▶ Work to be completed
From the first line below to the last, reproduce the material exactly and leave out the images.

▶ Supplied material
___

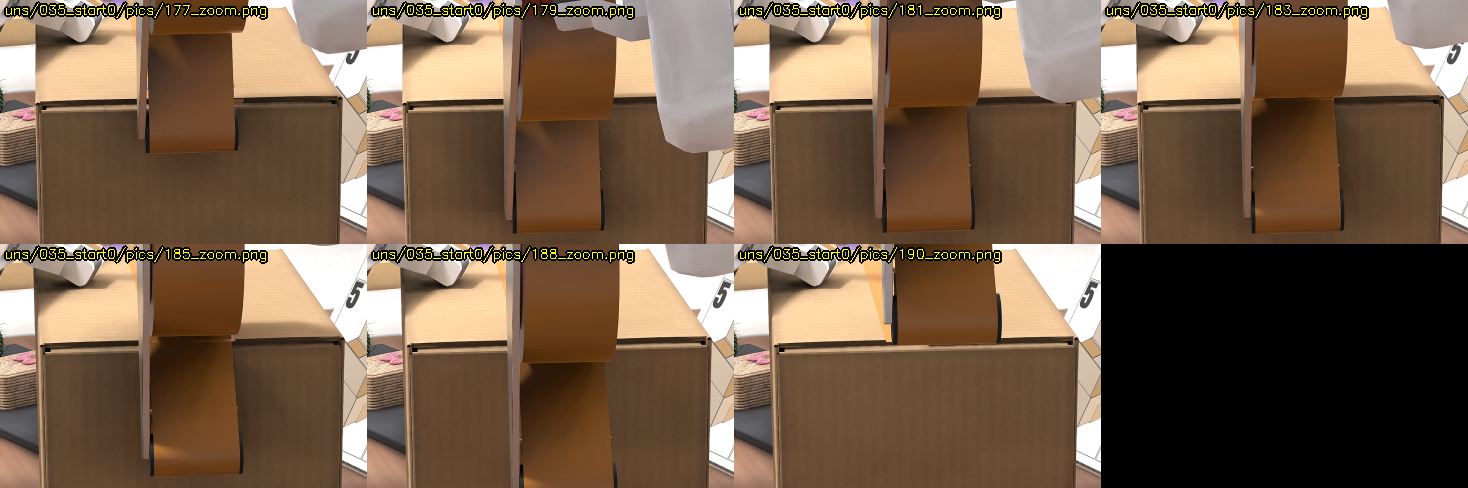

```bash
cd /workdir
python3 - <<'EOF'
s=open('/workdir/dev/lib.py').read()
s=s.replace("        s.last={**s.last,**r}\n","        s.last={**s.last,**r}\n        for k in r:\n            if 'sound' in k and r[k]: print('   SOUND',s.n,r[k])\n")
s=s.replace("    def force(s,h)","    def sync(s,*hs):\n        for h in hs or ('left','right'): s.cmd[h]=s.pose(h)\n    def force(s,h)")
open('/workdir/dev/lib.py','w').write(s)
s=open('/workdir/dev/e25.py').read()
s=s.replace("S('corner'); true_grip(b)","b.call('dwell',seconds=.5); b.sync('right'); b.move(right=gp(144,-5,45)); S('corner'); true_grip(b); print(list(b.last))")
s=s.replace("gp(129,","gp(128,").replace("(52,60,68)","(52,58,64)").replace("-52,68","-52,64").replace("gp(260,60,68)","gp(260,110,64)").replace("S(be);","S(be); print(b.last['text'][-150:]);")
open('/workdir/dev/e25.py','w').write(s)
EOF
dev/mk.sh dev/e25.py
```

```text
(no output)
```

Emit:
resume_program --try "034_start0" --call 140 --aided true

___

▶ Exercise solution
```bash
cd /workdir
python3 - <<'EOF'
s=open('/workdir/dev/lib.py').read()
s=s.replace("        s.last={**s.last,**r}\n","        s.last={**s.last,**r}\n        for k in r:\n            if 'sound' in k and r[k]: print('   SOUND',s.n,r[k])\n")
s=s.replace("    def force(s,h)","    def sync(s,*hs):\n        for h in hs or ('left','right'): s.cmd[h]=s.pose(h)\n    def force(s,h)")
open('/workdir/dev/lib.py','w').write(s)
s=open('/workdir/dev/e25.py').read()
s=s.replace("S('corner'); true_grip(b)","b.call('dwell',seconds=.5); b.sync('right'); b.move(right=gp(144,-5,45)); S('corner'); true_grip(b); print(list(b.last))")
s=s.replace("gp(129,","gp(128,").replace("(52,60,68)","(52,58,64)").replace("-52,68","-52,64").replace("gp(260,60,68)","gp(260,110,64)").replace("S(be);","S(be); print(b.last['text'][-150:]);")
open('/workdir/dev/e25.py','w').write(s)
EOF
dev/mk.sh dev/e25.py
```

```text
(no output)
```

Emit:
resume_program --try "034_start0" --call 140 --aided true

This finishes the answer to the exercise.